3) FOLLOW THE RULES ON ENTRY AND EXIT

Good trading takes discipline, and believe me when I tell you I learned this the hard way. I've lost a LOT of money over the years trading because I got greedy or because I got scared. Now I also didn't have systems that suited my personality well and that didn't help. But I learned how to lose money long before I learned how to make it.

I tried to get rich quick using position sizes that were much too large. I tried making up for early losses with bigger trades stacked on them figuring the stock HAD to turn in my favor soon. I exited winning trades too early when the sting of a big loss was fresh in my mind. What I learned from all that wasn't just how to lose money. I learned what I needed to do to make money. It took me years to figure out a method of trading that used my hatred of losing advantageously. I knew I'd be stubborn and hold losing trades too long, so I had to find a method won so often that the losers became irrelevant. It wasn't easy, and don't think I'm arrogant enough to think the market can't teach me another lesson. I'm sure it will, and it's why I warn everyone that what I'm doing here is edutainment. But new traders can learn from me and others who have taken their lumps.

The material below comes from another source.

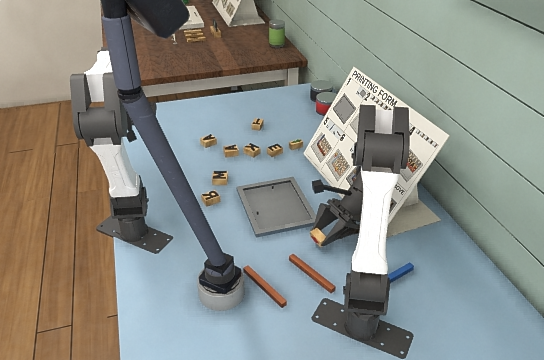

There isn't just one way to make money trading. You can lose 75% of your trades and still make money consistently IF YOU ARE DISCIPLINED. But trading that way requires a very different personality than what I do and VERY different money management techniques.

And I will tell you it isn't easy to stay disciplined. When you have a system that wins 90% of its trades, it's tempting EVERY DAY to break the rules and go for a "big score". But all it takes is for that trade to be one of the 5% that not only goes to zero, but ties up all your trading capital while it does so you can't make 20 other winning trades to offset it, and you're done.

Even TERRIBLE stocks can be traded effectively with the right system executed in a consistent, disciplined way. My trades in CAN would have (including those huge losers), averaged +7.2% per lot traded. The median was +7.5% and the total return since 2020 would be 12x lot size. Now that isn't that great, especially since at peak I would have been holding 24 lots. That's a VERY important statistic when it comes to position sizing. Even at $100 per lot, that's $2400 for just that one position. If other positions are tying up capital, as is often the case in strong bear markets, it would be VERY easy to run out of money before winning trades have a chance to cumulatively offset the big losers. That's why each lot is capped at around .1% of trading capital for me.
I also always keep in reserve enough that all open positions I have could have up to 25 lots each and still be liquid. It also means I can't trade every signal I get and I have to be selective. That takes discipline and means that a lot of the time I'm 50% or more in cash. It's very tempting not to be when the market is on a tear like it has been recently. But my mistakes have taught me to follow the rules and be happy with being able to consistently grow my trading account (which allows for larger lot sizes each year btw - same % though).

With CAN for example, the -95% trade would have been the 42nd of 166 trades and the other 5 -88% or worse trades were the next 5 after that. Not being able to make the last 100 trades because I'm out of money is the difference between losing money and making almost 50% total return on those 24 lots worth of capital I'd have needed to make the rest of those trades. 50% over almost 5 years isn't a super impressive return. But this was also a stock down 90% in that time. That discipline translates to the trades in stocks that are up 500% too.

Stock picking is great if you can do it well. I started out doing that and learned I'm OK at it, but not good enough. What I've learned is that a good strategy, paired with consistency and discipline makes stock picking a lot less important. CAN is proof of that.